Ein strahlend schöner 1.-Juni-Tag. Meteorologischer Sommeranfang. Früh morgens behauptet das Thermometer, dass im Eigenthal bloß neun-Komma-irgendwas Grad seien, aber die Sonne scheint und wärmt schon - äußerlich und innerlich. Der Himmel ist himmelblau, wie es sich gehört, dekoriert mit ein paar schneeweißen, aufgebauschten Wölkchen, die Bäume leuchten in saftigstem Sommer-Hellgrün, von den Wiesen weht der Duft des gemähten und schon angetrockneten Grases, der Kuckuck ruft (wirklich!) und die Kühe lassen die Glocken bimmeln. Und außerdem wehen auch noch sanft die rot-weißen Schweizerfahnen an den Fahnenmasten unserer Nachbarn. Schweizer Bilderbuch-Idylle. - Einfach nur schön. (Um das zu sehen und zu erleben, reisen die Leute aus Amerika an. Und aus Japan, China. Überhaupt aus der ganzen Welt.)

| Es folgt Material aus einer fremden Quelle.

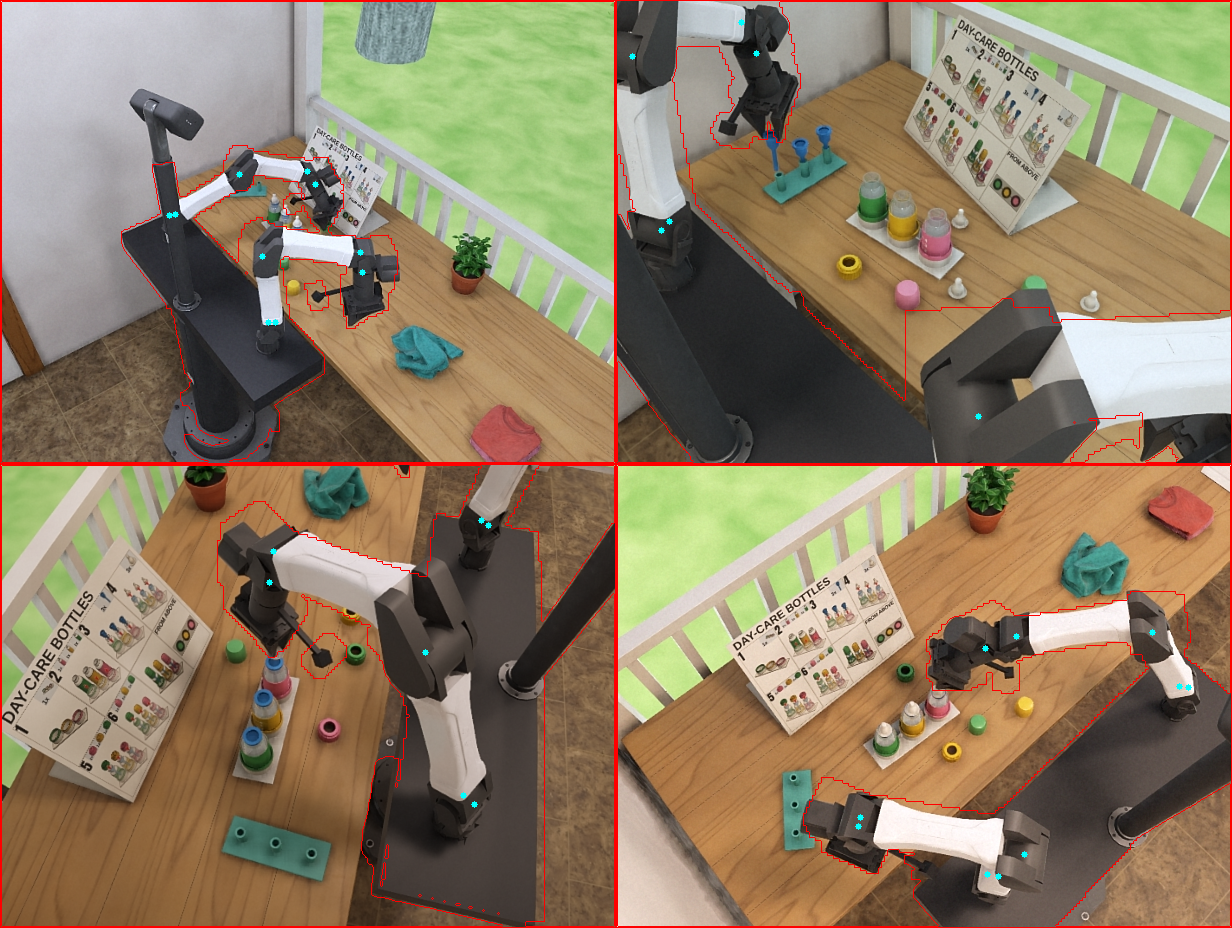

Nein, wir werden jetzt nicht bald-Abschieds-melancholisch. Wir genießen einfach das, was uns schließlich mal ins Eigenthal gelockt hat: Eine einzigartige, wunderbare Landschaft, mit einem bizarren, majestätischen Pilatus und ganz unverwechselbaren Klängen (eben: Kuhglockengebimmel, Vogelgezwitscher, Landwirtschaftsmaschinenmotorengeknatter).


Vielleicht reisen irgendwann ja auch die Leute aus Kreta an, um das zu sehen und zu erleben.